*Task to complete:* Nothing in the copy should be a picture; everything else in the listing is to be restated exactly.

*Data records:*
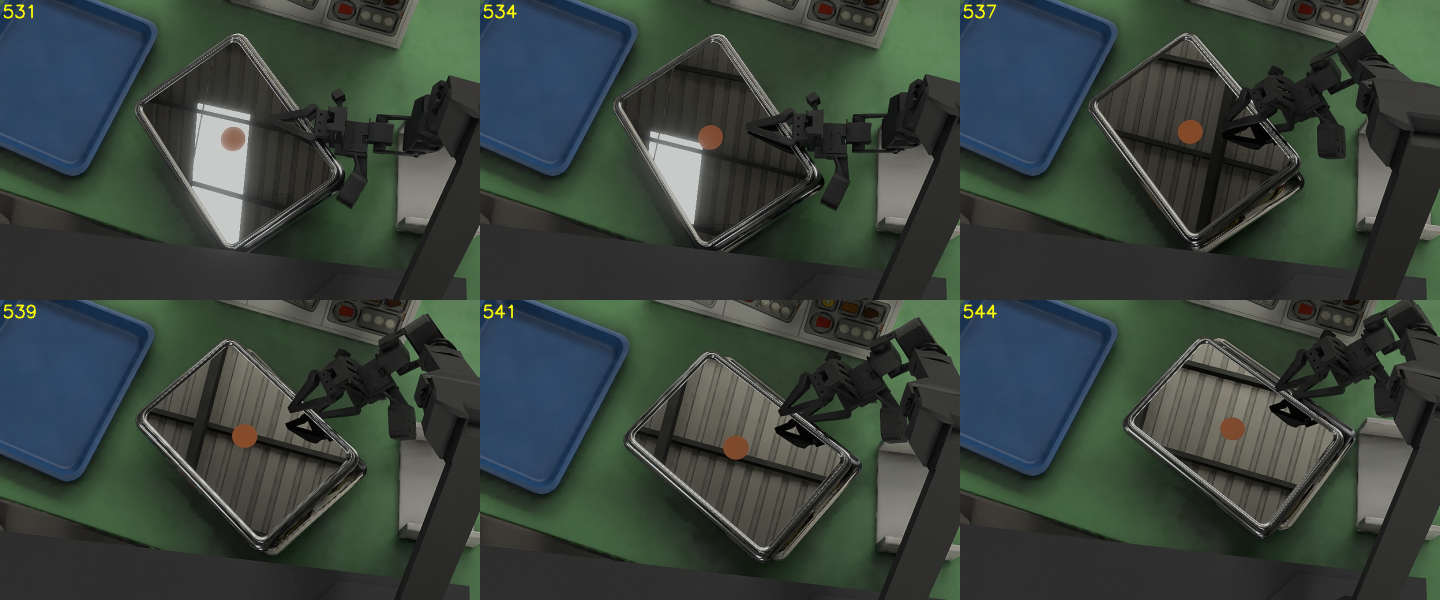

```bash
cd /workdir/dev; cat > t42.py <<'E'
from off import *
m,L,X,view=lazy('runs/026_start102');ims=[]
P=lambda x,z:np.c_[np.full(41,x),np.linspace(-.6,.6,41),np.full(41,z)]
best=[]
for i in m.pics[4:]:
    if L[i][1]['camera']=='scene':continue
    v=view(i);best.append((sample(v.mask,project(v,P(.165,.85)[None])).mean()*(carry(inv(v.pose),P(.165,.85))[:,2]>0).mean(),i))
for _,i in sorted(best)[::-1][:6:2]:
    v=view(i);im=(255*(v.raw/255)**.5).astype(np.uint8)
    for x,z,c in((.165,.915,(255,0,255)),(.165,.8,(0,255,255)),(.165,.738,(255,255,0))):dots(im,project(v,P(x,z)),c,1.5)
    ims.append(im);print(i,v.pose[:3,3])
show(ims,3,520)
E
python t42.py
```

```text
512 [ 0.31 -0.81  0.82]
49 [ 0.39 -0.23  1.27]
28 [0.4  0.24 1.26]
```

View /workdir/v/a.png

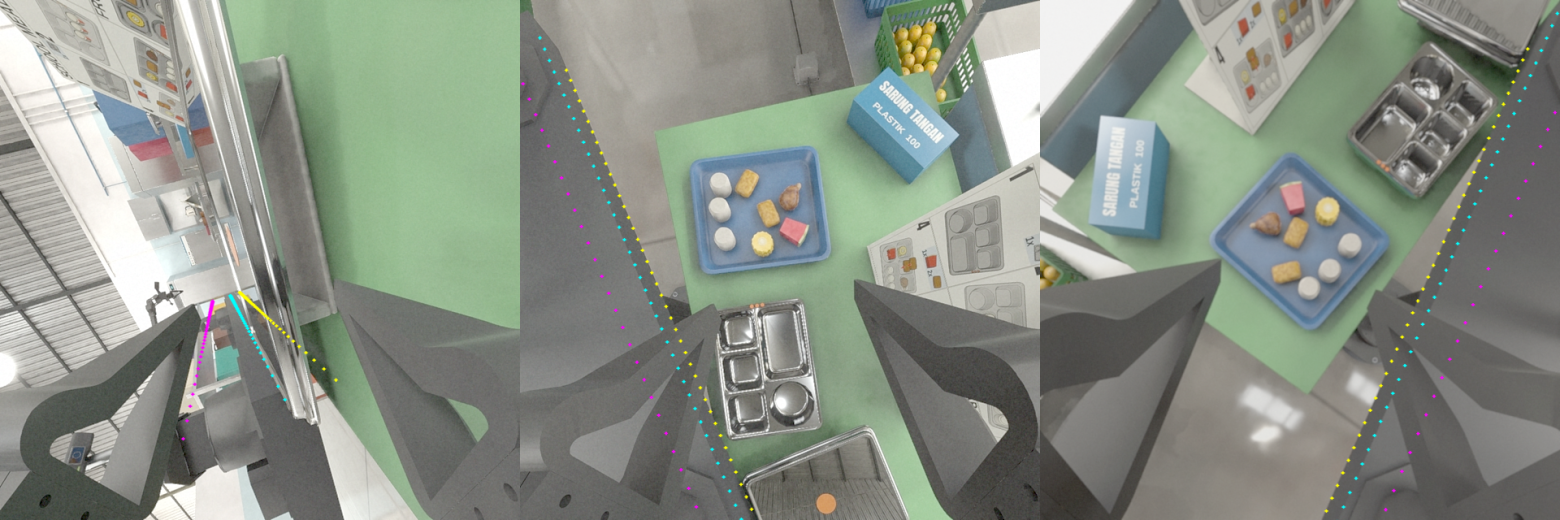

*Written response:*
```bash
cd /workdir/dev; cat > t42.py <<'E'
from off import *
m,L,X,view=lazy('runs/026_start102');ims=[]
P=lambda x,z:np.c_[np.full(41,x),np.linspace(-.6,.6,41),np.full(41,z)]
best=[]
for i in m.pics[4:]:
    if L[i][1]['camera']=='scene':continue
    v=view(i);best.append((sample(v.mask,project(v,P(.165,.85)[None])).mean()*(carry(inv(v.pose),P(.165,.85))[:,2]>0).mean(),i))
for _,i in sorted(best)[::-1][:6:2]:
    v=view(i);im=(255*(v.raw/255)**.5).astype(np.uint8)
    for x,z,c in((.165,.915,(255,0,255)),(.165,.8,(0,255,255)),(.165,.738,(255,255,0))):dots(im,project(v,P(x,z)),c,1.5)
    ims.append(im);print(i,v.pose[:3,3])
show(ims,3,520)
E
python t42.py
```

```text
512 [ 0.31 -0.81  0.82]
49 [ 0.39 -0.23  1.27]
28 [0.4  0.24 1.26]
```

View /workdir/v/a.png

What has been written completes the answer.